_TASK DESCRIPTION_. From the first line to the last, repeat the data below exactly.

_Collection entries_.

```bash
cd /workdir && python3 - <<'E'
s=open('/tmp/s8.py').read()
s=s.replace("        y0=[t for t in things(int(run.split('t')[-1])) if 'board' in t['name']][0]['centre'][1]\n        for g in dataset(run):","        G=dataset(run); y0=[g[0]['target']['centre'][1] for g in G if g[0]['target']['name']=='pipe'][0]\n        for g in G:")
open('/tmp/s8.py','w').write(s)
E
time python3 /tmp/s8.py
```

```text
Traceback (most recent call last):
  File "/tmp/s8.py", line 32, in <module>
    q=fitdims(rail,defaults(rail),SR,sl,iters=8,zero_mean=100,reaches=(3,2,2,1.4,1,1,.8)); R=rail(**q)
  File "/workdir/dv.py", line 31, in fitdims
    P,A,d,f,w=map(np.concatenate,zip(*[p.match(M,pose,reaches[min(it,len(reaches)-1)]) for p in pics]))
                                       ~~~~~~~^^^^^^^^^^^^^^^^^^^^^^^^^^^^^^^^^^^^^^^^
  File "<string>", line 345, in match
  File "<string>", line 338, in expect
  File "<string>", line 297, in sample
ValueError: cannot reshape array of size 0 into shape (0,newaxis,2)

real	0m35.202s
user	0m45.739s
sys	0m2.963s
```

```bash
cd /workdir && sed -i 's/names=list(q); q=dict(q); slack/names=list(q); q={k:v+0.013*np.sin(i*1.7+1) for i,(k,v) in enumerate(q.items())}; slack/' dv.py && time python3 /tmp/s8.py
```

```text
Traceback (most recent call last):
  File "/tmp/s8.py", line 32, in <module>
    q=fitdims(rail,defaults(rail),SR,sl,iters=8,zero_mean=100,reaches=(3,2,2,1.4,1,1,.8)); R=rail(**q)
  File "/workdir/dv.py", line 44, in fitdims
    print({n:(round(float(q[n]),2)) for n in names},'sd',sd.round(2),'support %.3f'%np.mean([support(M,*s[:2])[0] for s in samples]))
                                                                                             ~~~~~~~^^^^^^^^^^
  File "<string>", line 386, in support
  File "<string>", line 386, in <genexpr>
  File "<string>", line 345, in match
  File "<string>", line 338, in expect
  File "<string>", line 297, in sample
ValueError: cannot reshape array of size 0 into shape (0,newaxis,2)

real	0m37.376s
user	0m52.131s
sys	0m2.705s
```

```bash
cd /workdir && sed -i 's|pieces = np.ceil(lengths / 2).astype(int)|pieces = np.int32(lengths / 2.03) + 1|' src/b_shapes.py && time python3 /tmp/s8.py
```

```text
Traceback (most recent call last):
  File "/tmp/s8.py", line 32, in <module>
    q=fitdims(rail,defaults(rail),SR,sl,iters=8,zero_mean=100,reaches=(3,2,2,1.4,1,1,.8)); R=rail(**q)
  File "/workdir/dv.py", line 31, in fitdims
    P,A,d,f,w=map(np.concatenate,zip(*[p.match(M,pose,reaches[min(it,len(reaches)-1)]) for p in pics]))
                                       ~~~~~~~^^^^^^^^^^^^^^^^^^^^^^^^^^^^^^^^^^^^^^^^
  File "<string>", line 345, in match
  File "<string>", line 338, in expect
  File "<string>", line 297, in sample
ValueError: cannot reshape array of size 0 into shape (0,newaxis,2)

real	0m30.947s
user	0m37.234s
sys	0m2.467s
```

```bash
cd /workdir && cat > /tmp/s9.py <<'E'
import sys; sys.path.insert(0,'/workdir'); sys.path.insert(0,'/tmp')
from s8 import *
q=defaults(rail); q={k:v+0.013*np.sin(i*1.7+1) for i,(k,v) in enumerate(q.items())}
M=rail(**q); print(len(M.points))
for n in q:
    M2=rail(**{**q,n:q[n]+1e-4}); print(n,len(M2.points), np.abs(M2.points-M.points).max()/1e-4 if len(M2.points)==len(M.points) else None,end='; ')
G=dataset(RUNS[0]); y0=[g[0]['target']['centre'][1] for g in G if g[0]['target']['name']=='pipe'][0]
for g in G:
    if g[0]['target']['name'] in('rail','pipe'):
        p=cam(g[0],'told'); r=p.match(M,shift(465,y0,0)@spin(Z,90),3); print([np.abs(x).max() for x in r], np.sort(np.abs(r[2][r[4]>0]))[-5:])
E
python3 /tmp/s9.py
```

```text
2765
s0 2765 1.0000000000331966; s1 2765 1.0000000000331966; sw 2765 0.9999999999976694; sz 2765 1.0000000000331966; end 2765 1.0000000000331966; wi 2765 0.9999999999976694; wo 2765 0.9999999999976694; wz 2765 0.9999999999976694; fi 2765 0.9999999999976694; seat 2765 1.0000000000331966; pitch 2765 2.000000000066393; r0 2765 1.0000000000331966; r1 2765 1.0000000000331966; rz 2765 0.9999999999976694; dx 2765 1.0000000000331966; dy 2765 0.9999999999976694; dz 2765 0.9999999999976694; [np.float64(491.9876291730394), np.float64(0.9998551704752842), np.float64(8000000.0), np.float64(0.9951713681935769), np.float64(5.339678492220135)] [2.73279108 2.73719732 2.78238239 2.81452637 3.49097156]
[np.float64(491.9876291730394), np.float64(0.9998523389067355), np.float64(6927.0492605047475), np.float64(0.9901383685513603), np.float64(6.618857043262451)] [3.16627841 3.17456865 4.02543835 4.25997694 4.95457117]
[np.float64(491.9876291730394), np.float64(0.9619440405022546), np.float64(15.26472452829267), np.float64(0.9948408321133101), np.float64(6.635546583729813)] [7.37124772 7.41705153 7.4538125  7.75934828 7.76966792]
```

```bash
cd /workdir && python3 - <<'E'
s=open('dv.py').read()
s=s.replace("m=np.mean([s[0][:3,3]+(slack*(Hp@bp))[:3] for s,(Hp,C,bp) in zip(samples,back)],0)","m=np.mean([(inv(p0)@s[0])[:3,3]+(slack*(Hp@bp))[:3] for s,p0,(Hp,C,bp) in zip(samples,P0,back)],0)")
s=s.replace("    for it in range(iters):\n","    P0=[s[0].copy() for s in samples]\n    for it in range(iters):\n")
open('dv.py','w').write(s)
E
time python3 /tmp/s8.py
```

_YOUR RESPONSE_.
```bash
cd /workdir && python3 - <<'E'
s=open('/tmp/s8.py').read()
s=s.replace("        y0=[t for t in things(int(run.split('t')[-1])) if 'board' in t['name']][0]['centre'][1]\n        for g in dataset(run):","        G=dataset(run); y0=[g[0]['target']['centre'][1] for g in G if g[0]['target']['name']=='pipe'][0]\n        for g in G:")
open('/tmp/s8.py','w').write(s)
E
time python3 /tmp/s8.py
```

```text
Traceback (most recent call last):
  File "/tmp/s8.py", line 32, in <module>
    q=fitdims(rail,defaults(rail),SR,sl,iters=8,zero_mean=100,reaches=(3,2,2,1.4,1,1,.8)); R=rail(**q)
  File "/workdir/dv.py", line 31, in fitdims
    P,A,d,f,w=map(np.concatenate,zip(*[p.match(M,pose,reaches[min(it,len(reaches)-1)]) for p in pics]))
                                       ~~~~~~~^^^^^^^^^^^^^^^^^^^^^^^^^^^^^^^^^^^^^^^^
  File "<string>", line 345, in match
  File "<string>", line 338, in expect
  File "<string>", line 297, in sample
ValueError: cannot reshape array of size 0 into shape (0,newaxis,2)

real	0m35.202s
user	0m45.739s
sys	0m2.963s
```

```bash
cd /workdir && sed -i 's/names=list(q); q=dict(q); slack/names=list(q); q={k:v+0.013*np.sin(i*1.7+1) for i,(k,v) in enumerate(q.items())}; slack/' dv.py && time python3 /tmp/s8.py
```

```text
Traceback (most recent call last):
  File "/tmp/s8.py", line 32, in <module>
    q=fitdims(rail,defaults(rail),SR,sl,iters=8,zero_mean=100,reaches=(3,2,2,1.4,1,1,.8)); R=rail(**q)
  File "/workdir/dv.py", line 44, in fitdims
    print({n:(round(float(q[n]),2)) for n in names},'sd',sd.round(2),'support %.3f'%np.mean([support(M,*s[:2])[0] for s in samples]))
                                                                                             ~~~~~~~^^^^^^^^^^
  File "<string>", line 386, in support
  File "<string>", line 386, in <genexpr>
  File "<string>", line 345, in match
  File "<string>", line 338, in expect
  File "<string>", line 297, in sample
ValueError: cannot reshape array of size 0 into shape (0,newaxis,2)

real	0m37.376s
user	0m52.131s
sys	0m2.705s
```

```bash
cd /workdir && sed -i 's|pieces = np.ceil(lengths / 2).astype(int)|pieces = np.int32(lengths / 2.03) + 1|' src/b_shapes.py && time python3 /tmp/s8.py
```

```text
Traceback (most recent call last):
  File "/tmp/s8.py", line 32, in <module>
    q=fitdims(rail,defaults(rail),SR,sl,iters=8,zero_mean=100,reaches=(3,2,2,1.4,1,1,.8)); R=rail(**q)
  File "/workdir/dv.py", line 31, in fitdims
    P,A,d,f,w=map(np.concatenate,zip(*[p.match(M,pose,reaches[min(it,len(reaches)-1)]) for p in pics]))
                                       ~~~~~~~^^^^^^^^^^^^^^^^^^^^^^^^^^^^^^^^^^^^^^^^
  File "<string>", line 345, in match
  File "<string>", line 338, in expect
  File "<string>", line 297, in sample
ValueError: cannot reshape array of size 0 into shape (0,newaxis,2)

real	0m30.947s
user	0m37.234s
sys	0m2.467s
```

```bash
cd /workdir && cat > /tmp/s9.py <<'E'
import sys; sys.path.insert(0,'/workdir'); sys.path.insert(0,'/tmp')
from s8 import *
q=defaults(rail); q={k:v+0.013*np.sin(i*1.7+1) for i,(k,v) in enumerate(q.items())}
M=rail(**q); print(len(M.points))
for n in q:
    M2=rail(**{**q,n:q[n]+1e-4}); print(n,len(M2.points), np.abs(M2.points-M.points).max()/1e-4 if len(M2.points)==len(M.points) else None,end='; ')
G=dataset(RUNS[0]); y0=[g[0]['target']['centre'][1] for g in G if g[0]['target']['name']=='pipe'][0]
for g in G:
    if g[0]['target']['name'] in('rail','pipe'):
        p=cam(g[0],'told'); r=p.match(M,shift(465,y0,0)@spin(Z,90),3); print([np.abs(x).max() for x in r], np.sort(np.abs(r[2][r[4]>0]))[-5:])
E
python3 /tmp/s9.py
```

```text
2765
s0 2765 1.0000000000331966; s1 2765 1.0000000000331966; sw 2765 0.9999999999976694; sz 2765 1.0000000000331966; end 2765 1.0000000000331966; wi 2765 0.9999999999976694; wo 2765 0.9999999999976694; wz 2765 0.9999999999976694; fi 2765 0.9999999999976694; seat 2765 1.0000000000331966; pitch 2765 2.000000000066393; r0 2765 1.0000000000331966; r1 2765 1.0000000000331966; rz 2765 0.9999999999976694; dx 2765 1.0000000000331966; dy 2765 0.9999999999976694; dz 2765 0.9999999999976694; [np.float64(491.9876291730394), np.float64(0.9998551704752842), np.float64(8000000.0), np.float64(0.9951713681935769), np.float64(5.339678492220135)] [2.73279108 2.73719732 2.78238239 2.81452637 3.49097156]
[np.float64(491.9876291730394), np.float64(0.9998523389067355), np.float64(6927.0492605047475), np.float64(0.9901383685513603), np.float64(6.618857043262451)] [3.16627841 3.17456865 4.02543835 4.25997694 4.95457117]
[np.float64(491.9876291730394), np.float64(0.9619440405022546), np.float64(15.26472452829267), np.float64(0.9948408321133101), np.float64(6.635546583729813)] [7.37124772 7.41705153 7.4538125  7.75934828 7.76966792]
```

```bash
cd /workdir && python3 - <<'E'
s=open('dv.py').read()
s=s.replace("m=np.mean([s[0][:3,3]+(slack*(Hp@bp))[:3] for s,(Hp,C,bp) in zip(samples,back)],0)","m=np.mean([(inv(p0)@s[0])[:3,3]+(slack*(Hp@bp))[:3] for s,p0,(Hp,C,bp) in zip(samples,P0,back)],0)")
s=s.replace("    for it in range(iters):\n","    P0=[s[0].copy() for s in samples]\n    for it in range(iters):\n")
open('dv.py','w').write(s)
E
time python3 /tmp/s8.py
```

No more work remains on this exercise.